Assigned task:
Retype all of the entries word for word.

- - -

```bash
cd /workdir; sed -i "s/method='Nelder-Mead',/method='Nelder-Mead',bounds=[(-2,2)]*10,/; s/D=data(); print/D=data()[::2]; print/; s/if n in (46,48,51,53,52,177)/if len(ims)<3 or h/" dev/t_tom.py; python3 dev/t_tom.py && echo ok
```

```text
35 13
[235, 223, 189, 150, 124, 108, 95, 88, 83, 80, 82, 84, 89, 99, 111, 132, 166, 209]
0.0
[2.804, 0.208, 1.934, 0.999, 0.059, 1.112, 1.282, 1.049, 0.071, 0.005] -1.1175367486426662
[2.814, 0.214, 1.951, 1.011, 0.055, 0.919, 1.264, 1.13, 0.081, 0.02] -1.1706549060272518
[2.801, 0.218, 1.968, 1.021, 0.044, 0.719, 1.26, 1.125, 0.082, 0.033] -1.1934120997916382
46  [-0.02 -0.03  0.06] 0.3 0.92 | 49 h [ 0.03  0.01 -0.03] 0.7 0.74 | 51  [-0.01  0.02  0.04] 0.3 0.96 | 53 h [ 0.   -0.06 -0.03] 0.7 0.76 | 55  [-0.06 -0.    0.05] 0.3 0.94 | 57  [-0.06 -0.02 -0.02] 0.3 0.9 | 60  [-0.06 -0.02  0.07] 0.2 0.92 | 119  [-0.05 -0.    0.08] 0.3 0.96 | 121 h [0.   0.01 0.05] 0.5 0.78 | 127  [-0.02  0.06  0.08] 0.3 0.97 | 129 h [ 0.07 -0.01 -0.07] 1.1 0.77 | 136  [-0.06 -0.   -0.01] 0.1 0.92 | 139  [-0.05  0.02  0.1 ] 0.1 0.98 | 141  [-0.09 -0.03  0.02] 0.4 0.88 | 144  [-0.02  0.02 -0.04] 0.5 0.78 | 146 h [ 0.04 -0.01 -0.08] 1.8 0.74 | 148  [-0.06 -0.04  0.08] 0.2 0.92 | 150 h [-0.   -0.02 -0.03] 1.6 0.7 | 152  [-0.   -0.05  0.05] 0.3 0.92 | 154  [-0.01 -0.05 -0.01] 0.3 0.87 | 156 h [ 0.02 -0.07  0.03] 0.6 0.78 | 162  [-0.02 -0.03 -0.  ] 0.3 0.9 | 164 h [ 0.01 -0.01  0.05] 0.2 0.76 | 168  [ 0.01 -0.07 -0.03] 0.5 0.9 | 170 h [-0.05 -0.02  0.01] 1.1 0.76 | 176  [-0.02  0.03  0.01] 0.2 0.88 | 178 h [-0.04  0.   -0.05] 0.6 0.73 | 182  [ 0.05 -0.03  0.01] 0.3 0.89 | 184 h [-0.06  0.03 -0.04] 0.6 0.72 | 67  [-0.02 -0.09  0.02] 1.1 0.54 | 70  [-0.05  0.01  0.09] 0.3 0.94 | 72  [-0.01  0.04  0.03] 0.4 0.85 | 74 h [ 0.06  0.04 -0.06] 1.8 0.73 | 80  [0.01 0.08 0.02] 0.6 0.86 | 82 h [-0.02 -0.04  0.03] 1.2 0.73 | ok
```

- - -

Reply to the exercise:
```bash
cd /workdir; sed -i "s/method='Nelder-Mead',/method='Nelder-Mead',bounds=[(-2,2)]*10,/; s/D=data(); print/D=data()[::2]; print/; s/if n in (46,48,51,53,52,177)/if len(ims)<3 or h/" dev/t_tom.py; python3 dev/t_tom.py && echo ok
```

```text
35 13
[235, 223, 189, 150, 124, 108, 95, 88, 83, 80, 82, 84, 89, 99, 111, 132, 166, 209]
0.0
[2.804, 0.208, 1.934, 0.999, 0.059, 1.112, 1.282, 1.049, 0.071, 0.005] -1.1175367486426662
[2.814, 0.214, 1.951, 1.011, 0.055, 0.919, 1.264, 1.13, 0.081, 0.02] -1.1706549060272518
[2.801, 0.218, 1.968, 1.021, 0.044, 0.719, 1.26, 1.125, 0.082, 0.033] -1.1934120997916382
46  [-0.02 -0.03  0.06] 0.3 0.92 | 49 h [ 0.03  0.01 -0.03] 0.7 0.74 | 51  [-0.01  0.02  0.04] 0.3 0.96 | 53 h [ 0.   -0.06 -0.03] 0.7 0.76 | 55  [-0.06 -0.    0.05] 0.3 0.94 | 57  [-0.06 -0.02 -0.02] 0.3 0.9 | 60  [-0.06 -0.02  0.07] 0.2 0.92 | 119  [-0.05 -0.    0.08] 0.3 0.96 | 121 h [0.   0.01 0.05] 0.5 0.78 | 127  [-0.02  0.06  0.08] 0.3 0.97 | 129 h [ 0.07 -0.01 -0.07] 1.1 0.77 | 136  [-0.06 -0.   -0.01] 0.1 0.92 | 139  [-0.05  0.02  0.1 ] 0.1 0.98 | 141  [-0.09 -0.03  0.02] 0.4 0.88 | 144  [-0.02  0.02 -0.04] 0.5 0.78 | 146 h [ 0.04 -0.01 -0.08] 1.8 0.74 | 148  [-0.06 -0.04  0.08] 0.2 0.92 | 150 h [-0.   -0.02 -0.03] 1.6 0.7 | 152  [-0.   -0.05  0.05] 0.3 0.92 | 154  [-0.01 -0.05 -0.01] 0.3 0.87 | 156 h [ 0.02 -0.07  0.03] 0.6 0.78 | 162  [-0.02 -0.03 -0.  ] 0.3 0.9 | 164 h [ 0.01 -0.01  0.05] 0.2 0.76 | 168  [ 0.01 -0.07 -0.03] 0.5 0.9 | 170 h [-0.05 -0.02  0.01] 1.1 0.76 | 176  [-0.02  0.03  0.01] 0.2 0.88 | 178 h [-0.04  0.   -0.05] 0.6 0.73 | 182  [ 0.05 -0.03  0.01] 0.3 0.89 | 184 h [-0.06  0.03 -0.04] 0.6 0.72 | 67  [-0.02 -0.09  0.02] 1.1 0.54 | 70  [-0.05  0.01  0.09] 0.3 0.94 | 72  [-0.01  0.04  0.03] 0.4 0.85 | 74 h [ 0.06  0.04 -0.06] 1.8 0.73 | 80  [0.01 0.08 0.02] 0.6 0.86 | 82 h [-0.02 -0.04  0.03] 1.2 0.73 | ok
```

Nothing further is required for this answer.